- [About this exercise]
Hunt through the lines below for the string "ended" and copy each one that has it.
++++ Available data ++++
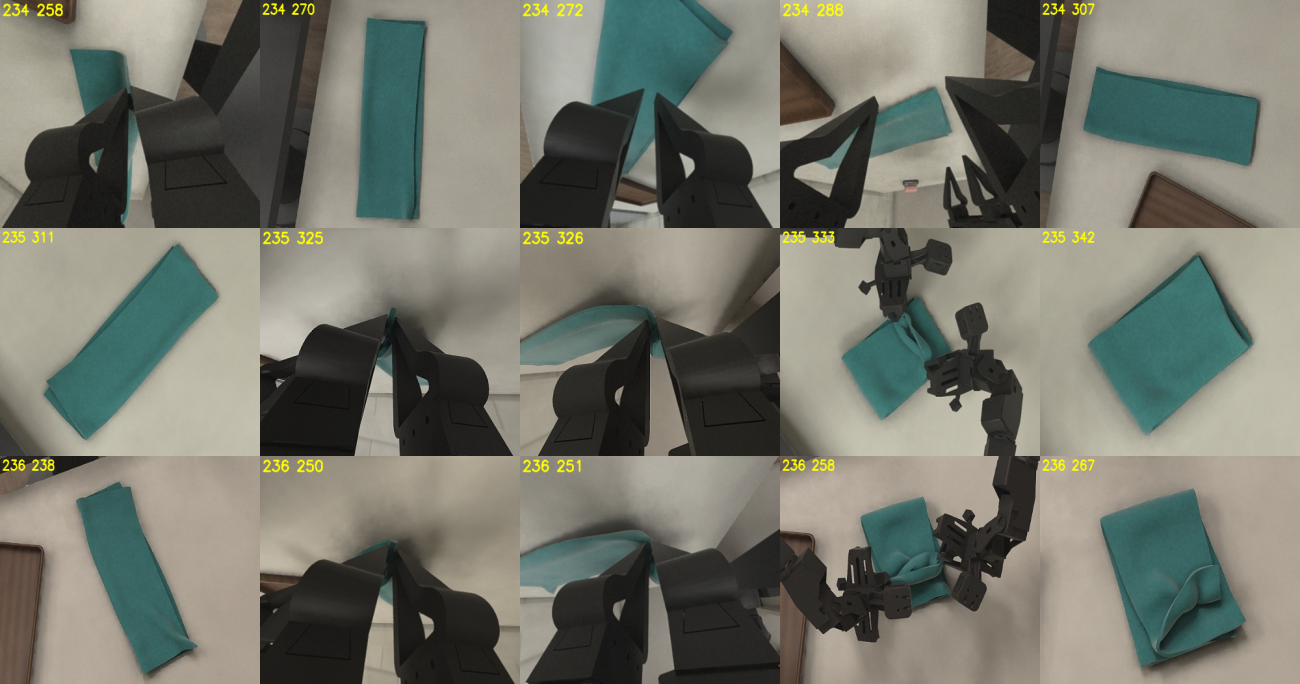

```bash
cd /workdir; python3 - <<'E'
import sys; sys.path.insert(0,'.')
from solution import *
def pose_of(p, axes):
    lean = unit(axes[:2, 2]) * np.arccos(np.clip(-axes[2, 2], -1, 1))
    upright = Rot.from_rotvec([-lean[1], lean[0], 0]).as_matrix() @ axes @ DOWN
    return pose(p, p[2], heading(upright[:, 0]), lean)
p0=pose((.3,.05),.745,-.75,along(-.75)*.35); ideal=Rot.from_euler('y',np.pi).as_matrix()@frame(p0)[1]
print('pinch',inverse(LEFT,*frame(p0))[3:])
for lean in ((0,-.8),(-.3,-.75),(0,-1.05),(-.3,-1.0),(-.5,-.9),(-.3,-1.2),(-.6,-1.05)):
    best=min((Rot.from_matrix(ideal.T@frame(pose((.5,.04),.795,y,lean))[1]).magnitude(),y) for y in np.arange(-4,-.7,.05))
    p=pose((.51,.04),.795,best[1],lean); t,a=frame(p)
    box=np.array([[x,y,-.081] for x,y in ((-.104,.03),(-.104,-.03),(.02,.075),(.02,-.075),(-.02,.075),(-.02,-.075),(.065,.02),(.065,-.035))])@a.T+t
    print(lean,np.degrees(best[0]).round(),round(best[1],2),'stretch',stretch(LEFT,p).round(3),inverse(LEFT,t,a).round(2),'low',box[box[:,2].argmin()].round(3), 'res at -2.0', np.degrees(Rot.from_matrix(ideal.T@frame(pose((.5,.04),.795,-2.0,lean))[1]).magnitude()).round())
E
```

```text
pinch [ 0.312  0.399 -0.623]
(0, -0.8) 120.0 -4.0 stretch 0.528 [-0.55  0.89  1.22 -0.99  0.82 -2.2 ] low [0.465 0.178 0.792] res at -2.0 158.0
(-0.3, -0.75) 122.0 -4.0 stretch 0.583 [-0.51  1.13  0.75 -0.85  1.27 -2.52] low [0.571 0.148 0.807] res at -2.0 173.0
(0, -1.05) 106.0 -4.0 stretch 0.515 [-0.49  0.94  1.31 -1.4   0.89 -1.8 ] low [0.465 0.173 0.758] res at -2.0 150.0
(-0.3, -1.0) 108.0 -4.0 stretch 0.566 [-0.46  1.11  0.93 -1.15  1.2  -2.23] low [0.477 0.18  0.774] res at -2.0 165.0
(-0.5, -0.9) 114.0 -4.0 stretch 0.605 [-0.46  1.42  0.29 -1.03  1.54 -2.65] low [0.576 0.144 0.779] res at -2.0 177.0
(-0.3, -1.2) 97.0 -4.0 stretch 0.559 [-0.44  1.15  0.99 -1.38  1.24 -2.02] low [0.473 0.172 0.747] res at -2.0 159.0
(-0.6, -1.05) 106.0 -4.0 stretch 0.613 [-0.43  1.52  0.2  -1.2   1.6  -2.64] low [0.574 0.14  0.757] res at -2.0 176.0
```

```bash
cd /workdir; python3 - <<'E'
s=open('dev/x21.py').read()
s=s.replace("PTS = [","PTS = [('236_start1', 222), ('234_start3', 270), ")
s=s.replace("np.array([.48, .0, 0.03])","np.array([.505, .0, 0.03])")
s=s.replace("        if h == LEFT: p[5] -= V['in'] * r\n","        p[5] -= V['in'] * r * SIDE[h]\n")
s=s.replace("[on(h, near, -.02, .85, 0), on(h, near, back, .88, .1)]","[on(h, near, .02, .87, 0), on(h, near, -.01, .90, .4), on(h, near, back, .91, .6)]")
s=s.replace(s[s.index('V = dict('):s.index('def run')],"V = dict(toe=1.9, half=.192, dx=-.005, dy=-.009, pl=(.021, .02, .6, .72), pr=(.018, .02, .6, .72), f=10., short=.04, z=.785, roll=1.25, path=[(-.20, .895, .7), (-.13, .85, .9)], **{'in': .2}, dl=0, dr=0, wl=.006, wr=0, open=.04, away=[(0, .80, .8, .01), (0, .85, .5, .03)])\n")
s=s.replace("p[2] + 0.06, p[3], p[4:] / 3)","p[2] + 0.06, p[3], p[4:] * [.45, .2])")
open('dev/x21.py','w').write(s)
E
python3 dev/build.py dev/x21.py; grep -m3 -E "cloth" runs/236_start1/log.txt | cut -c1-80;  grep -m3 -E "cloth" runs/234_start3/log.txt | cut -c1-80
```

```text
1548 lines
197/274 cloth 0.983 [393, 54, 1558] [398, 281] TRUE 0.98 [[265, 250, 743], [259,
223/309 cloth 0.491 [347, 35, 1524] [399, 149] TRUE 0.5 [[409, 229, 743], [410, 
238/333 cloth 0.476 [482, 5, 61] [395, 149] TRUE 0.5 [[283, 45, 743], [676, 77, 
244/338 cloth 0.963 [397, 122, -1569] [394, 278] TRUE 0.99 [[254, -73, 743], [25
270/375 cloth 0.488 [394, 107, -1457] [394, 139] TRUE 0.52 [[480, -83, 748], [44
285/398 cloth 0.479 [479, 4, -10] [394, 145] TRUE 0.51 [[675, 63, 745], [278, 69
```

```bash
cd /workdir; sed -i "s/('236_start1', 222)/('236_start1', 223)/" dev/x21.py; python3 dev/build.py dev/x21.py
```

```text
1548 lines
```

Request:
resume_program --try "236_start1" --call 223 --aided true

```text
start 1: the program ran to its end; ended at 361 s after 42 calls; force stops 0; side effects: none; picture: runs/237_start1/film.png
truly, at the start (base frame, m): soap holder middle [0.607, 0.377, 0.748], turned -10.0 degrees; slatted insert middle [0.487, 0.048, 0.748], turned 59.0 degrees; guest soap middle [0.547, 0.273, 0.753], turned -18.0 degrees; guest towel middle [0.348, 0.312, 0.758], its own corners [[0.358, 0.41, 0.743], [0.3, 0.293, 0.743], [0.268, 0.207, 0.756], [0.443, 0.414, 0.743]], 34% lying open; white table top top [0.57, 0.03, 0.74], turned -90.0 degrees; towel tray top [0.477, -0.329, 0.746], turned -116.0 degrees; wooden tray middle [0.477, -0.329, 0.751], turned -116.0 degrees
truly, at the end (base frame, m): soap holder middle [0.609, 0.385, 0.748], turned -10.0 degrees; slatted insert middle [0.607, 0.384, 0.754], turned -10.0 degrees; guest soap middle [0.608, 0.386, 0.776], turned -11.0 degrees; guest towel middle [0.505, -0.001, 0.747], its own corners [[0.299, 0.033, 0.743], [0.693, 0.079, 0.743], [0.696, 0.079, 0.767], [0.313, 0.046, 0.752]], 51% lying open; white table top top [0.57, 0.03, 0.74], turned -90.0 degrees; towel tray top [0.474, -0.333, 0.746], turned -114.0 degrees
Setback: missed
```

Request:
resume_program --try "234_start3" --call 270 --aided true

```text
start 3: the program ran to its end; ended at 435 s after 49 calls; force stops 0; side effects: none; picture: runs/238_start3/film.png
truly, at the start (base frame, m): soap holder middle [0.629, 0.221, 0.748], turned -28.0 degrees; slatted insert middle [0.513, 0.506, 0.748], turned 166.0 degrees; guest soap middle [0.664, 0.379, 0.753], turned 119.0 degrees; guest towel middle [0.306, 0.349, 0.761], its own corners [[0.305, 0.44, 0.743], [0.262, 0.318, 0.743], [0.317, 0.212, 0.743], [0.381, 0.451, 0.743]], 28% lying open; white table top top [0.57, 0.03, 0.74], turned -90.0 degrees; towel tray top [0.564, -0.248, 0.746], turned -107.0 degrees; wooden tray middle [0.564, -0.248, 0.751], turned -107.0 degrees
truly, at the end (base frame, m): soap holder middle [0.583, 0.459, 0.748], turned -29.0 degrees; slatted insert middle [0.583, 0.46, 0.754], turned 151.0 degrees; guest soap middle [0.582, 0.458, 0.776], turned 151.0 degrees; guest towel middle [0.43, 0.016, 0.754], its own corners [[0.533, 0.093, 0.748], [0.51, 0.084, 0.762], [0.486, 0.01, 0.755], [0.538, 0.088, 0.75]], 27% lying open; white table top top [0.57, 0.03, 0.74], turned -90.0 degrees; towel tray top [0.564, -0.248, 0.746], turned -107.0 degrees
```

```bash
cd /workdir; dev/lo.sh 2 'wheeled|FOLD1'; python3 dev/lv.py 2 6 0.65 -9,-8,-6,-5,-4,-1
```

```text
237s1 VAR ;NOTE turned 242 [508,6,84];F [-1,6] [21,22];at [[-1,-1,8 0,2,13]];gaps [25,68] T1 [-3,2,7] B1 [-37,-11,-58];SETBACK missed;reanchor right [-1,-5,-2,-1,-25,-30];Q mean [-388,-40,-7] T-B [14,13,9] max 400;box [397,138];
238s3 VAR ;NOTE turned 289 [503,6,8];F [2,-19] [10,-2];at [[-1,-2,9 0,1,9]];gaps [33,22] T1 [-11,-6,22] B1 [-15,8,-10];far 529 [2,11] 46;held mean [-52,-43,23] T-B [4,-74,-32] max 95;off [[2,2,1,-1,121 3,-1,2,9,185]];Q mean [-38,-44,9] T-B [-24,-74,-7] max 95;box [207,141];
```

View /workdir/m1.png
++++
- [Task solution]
start 1: the program ran to its end; ended at 361 s after 42 calls; force stops 0; side effects: none; picture: runs/237_start1/film.png
start 3: the program ran to its end; ended at 435 s after 49 calls; force stops 0; side effects: none; picture: runs/238_start3/film.png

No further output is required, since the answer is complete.